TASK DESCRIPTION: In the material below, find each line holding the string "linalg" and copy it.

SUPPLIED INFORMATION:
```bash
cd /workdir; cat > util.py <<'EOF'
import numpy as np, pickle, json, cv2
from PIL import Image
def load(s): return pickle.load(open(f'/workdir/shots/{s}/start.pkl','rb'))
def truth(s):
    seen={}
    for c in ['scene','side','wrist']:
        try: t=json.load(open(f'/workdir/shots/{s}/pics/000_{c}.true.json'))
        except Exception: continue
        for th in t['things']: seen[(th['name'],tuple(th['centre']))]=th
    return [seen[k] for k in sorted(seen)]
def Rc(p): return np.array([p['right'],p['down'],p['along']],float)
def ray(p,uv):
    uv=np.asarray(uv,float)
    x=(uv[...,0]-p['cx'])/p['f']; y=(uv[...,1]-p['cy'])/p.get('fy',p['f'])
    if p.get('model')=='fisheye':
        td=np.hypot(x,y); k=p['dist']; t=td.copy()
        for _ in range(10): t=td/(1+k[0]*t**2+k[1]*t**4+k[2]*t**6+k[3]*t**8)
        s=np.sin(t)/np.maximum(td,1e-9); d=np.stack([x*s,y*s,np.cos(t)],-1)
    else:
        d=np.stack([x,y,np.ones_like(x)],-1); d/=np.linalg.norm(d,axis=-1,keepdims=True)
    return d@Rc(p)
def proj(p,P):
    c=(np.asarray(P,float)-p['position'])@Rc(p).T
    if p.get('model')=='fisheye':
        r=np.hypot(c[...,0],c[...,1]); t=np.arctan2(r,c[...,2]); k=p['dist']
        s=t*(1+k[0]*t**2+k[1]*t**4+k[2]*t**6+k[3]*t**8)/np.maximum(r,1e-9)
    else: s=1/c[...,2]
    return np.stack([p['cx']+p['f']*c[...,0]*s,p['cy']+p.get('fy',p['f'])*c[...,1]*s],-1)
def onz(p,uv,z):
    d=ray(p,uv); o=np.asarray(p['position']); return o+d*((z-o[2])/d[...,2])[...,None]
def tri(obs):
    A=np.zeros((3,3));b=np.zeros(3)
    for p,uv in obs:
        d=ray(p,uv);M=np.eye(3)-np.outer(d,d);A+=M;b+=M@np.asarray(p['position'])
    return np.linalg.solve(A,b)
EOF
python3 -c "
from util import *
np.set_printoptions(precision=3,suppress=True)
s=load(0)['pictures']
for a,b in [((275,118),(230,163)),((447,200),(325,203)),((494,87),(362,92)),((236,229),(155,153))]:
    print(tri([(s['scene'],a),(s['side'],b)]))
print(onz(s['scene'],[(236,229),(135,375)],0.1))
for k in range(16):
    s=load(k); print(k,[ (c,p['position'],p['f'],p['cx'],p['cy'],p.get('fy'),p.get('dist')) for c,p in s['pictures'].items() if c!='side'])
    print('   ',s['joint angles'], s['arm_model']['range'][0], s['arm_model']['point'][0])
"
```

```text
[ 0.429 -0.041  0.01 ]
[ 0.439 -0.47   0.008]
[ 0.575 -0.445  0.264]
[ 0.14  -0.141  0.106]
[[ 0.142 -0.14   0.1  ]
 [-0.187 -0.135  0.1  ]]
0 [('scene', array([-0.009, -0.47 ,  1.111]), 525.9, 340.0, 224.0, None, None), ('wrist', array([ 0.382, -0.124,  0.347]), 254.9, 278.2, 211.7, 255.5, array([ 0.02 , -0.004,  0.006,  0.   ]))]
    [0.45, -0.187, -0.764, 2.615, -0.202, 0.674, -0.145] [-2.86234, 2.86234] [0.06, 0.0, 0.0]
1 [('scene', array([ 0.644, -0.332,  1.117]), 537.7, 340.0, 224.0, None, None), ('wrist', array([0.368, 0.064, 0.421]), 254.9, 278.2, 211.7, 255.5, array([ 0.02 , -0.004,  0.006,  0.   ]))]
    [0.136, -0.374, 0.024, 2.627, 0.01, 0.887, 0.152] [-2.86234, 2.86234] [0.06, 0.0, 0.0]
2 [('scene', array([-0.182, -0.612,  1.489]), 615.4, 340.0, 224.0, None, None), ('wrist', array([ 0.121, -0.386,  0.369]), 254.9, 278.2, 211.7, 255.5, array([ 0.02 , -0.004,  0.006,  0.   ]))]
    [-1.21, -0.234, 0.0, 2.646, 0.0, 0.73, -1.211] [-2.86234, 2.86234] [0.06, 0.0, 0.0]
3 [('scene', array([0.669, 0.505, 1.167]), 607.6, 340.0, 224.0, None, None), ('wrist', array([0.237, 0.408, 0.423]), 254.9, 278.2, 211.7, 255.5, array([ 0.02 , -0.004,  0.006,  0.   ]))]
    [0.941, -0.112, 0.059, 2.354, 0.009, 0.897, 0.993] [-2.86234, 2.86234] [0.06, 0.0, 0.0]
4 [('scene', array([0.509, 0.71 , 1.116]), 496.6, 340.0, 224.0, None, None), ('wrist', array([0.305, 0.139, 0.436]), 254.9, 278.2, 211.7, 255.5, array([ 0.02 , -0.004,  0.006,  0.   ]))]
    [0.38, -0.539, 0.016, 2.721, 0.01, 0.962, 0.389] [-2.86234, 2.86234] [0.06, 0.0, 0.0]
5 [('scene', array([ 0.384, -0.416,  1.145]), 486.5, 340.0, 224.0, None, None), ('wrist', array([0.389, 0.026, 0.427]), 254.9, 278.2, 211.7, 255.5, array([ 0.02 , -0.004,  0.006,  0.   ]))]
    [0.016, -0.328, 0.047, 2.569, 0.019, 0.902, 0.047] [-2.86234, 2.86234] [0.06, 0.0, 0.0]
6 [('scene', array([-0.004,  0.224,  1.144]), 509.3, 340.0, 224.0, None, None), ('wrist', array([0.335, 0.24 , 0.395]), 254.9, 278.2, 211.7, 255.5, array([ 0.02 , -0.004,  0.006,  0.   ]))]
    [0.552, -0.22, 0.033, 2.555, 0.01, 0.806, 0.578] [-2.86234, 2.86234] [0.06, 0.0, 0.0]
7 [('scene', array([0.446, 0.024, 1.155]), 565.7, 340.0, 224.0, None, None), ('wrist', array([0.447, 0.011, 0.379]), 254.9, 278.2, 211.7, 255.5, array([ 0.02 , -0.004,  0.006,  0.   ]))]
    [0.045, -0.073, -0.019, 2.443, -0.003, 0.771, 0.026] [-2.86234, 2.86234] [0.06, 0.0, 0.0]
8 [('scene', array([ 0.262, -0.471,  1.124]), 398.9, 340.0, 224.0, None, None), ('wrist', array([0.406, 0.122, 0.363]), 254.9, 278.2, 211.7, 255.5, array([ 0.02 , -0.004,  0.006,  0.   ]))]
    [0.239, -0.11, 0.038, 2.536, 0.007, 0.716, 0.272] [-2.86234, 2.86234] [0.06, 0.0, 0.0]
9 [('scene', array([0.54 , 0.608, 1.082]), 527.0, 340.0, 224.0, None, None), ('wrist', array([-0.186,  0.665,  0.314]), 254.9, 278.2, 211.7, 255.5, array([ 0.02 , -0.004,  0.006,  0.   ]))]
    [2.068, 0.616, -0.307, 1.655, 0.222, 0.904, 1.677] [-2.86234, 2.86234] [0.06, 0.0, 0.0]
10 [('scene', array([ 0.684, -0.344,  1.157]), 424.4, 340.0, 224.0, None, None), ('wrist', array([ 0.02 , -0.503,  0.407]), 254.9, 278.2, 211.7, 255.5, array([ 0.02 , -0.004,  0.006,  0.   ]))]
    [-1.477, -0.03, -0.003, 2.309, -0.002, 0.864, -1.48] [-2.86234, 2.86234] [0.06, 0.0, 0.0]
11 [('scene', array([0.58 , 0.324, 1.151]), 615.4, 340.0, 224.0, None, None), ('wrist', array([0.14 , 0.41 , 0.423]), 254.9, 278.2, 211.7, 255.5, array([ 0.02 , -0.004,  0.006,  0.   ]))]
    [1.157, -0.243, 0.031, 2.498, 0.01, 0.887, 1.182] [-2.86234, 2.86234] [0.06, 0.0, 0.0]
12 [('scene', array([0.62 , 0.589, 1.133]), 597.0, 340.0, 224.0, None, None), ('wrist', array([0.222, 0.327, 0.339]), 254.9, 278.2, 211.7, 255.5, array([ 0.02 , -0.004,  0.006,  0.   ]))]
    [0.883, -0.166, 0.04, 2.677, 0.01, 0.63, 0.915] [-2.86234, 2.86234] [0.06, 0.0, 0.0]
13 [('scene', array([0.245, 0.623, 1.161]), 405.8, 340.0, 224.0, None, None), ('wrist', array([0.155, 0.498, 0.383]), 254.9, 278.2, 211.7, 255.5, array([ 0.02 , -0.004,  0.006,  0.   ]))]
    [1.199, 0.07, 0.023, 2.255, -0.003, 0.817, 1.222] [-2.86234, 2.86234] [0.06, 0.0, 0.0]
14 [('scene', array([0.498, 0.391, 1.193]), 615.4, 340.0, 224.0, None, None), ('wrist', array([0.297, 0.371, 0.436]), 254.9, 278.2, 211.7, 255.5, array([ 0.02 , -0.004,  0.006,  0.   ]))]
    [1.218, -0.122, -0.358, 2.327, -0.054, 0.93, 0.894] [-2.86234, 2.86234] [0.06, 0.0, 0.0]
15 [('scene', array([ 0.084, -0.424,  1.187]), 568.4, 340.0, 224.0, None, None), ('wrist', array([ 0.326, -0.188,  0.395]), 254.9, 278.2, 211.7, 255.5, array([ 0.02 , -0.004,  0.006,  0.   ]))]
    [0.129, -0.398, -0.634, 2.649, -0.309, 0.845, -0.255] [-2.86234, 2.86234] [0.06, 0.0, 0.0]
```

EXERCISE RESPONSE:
        d=np.stack([x,y,np.ones_like(x)],-1); d/=np.linalg.norm(d,axis=-1,keepdims=True)
    return np.linalg.solve(A,b)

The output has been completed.